Europe's highest court struck down on Tuesday the "safe harbor" agreement, which allowed companies to transmit digital data from the European Union to the United States, over concerns regarding privacy protection.
The ruling resulted from the international backlash over the N.S.A.'s Prism program, which Edward Snowden revealed to be using data from companies such as Google and Facebook. As a result, the European Court of Justice (ECJ) stated that the United States "does not afford an adequate level of protection of personal data" that agrees with European standards.
The decision does not immediately stop the flow of information across the Atlantic; companies are still permitted to transfer data while each European country individually decides their policies, but nobody is expected to diverge from the ECJ's ruling. In addition, the United States and European Union will work together on a new agreement to address these privacy concerns.
This a huge victory for EU privacy rights against US mass surveillance—Safe harbour ruled invalid: http://t.co/yuX29Czru9
— Open Rights Group (@OpenRightsGroup) octubre 6, 2015
While advocates of the plan state that it is a victory for privacy protection and that it will give Europeans greater control over their information, critics believe that it will interrupt the operations of large international networks, including any company with employees in more than one location.

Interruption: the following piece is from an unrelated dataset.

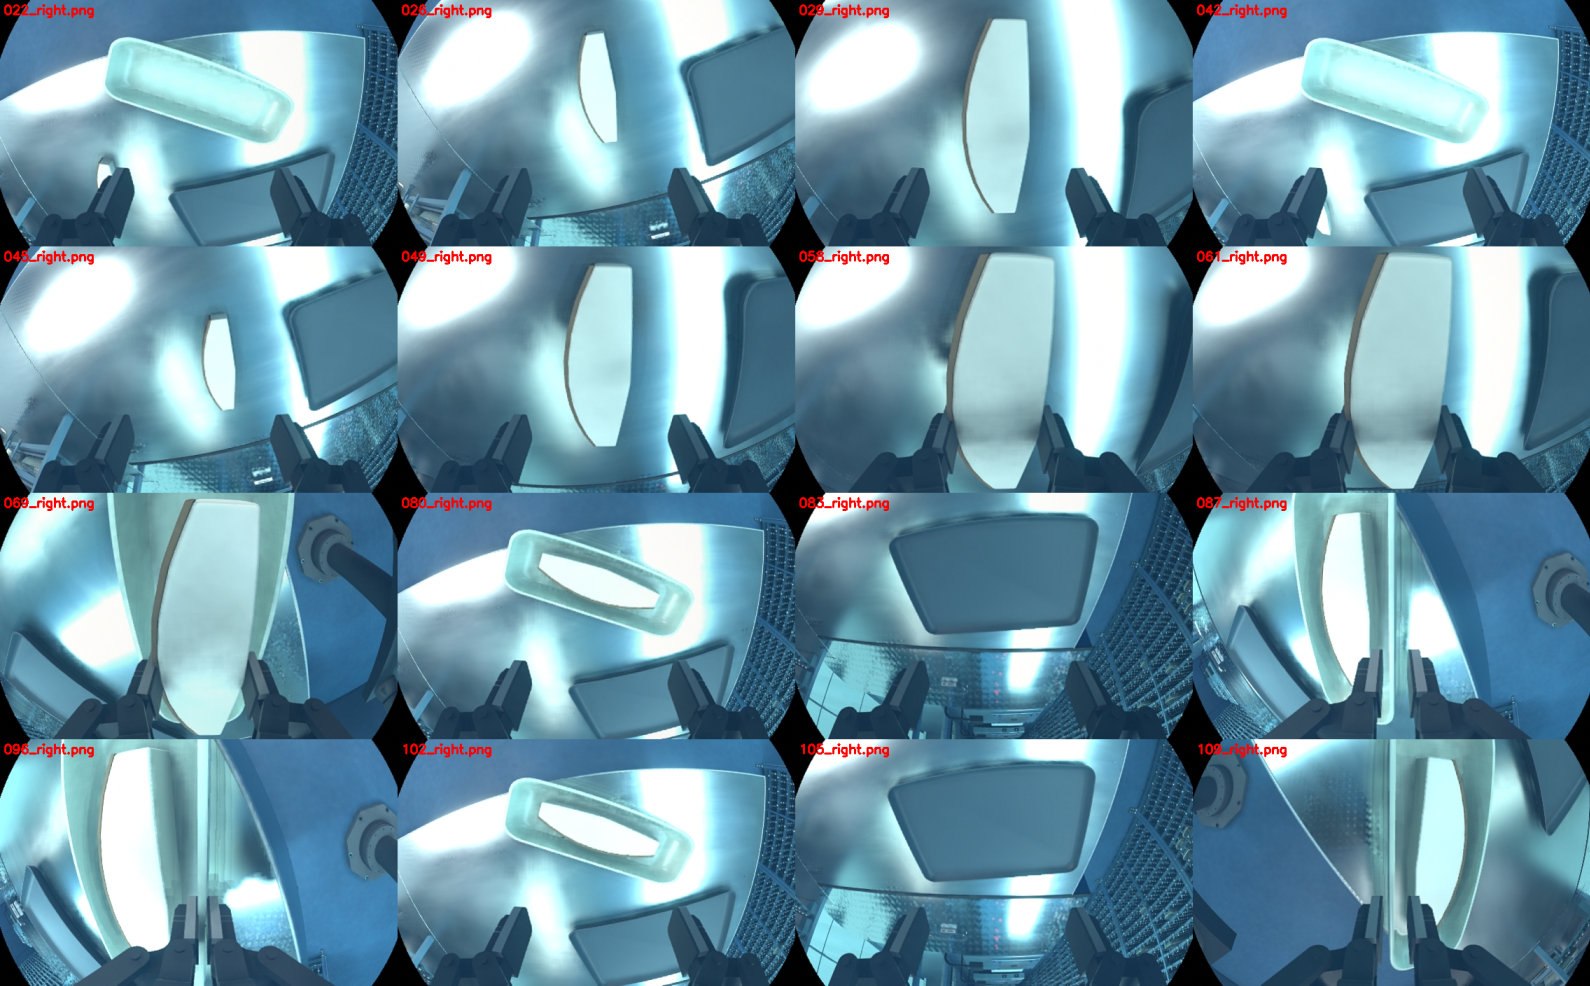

For example, the ability to manage employee benefits online could be impacted since it involves transferring data internationally.
#news U.S. disappointed by EU court ruling striking down data share deal: BRUSSELS, Oct 6 (Reuters) -… http://t.co/ac74WGUsxy #company
— News 24h Usa (@news24husa) octubre 6, 2015
The lawsuit that generated this ruling originated with Max Schrems, a 27-year-old Austrian law student who claimed that the N.S.A. clearly violated European privacy laws by using information from Facebook for Prism.
This information, which Edward Snowden revealed in 2013, was particularly troubling to a European society that views privacy as a fundamental right. Companies like Facebook and Google have access to personal messages, the websites you visit and how long you spend on them, the videos you watch, location tracking, and significantly more.
With the knowledge that the N.S.A. had paid tech companies millions for their compliance, privacy advocates continue to push for a system that allows protection around the world; this ruling represents a landmark in their goals.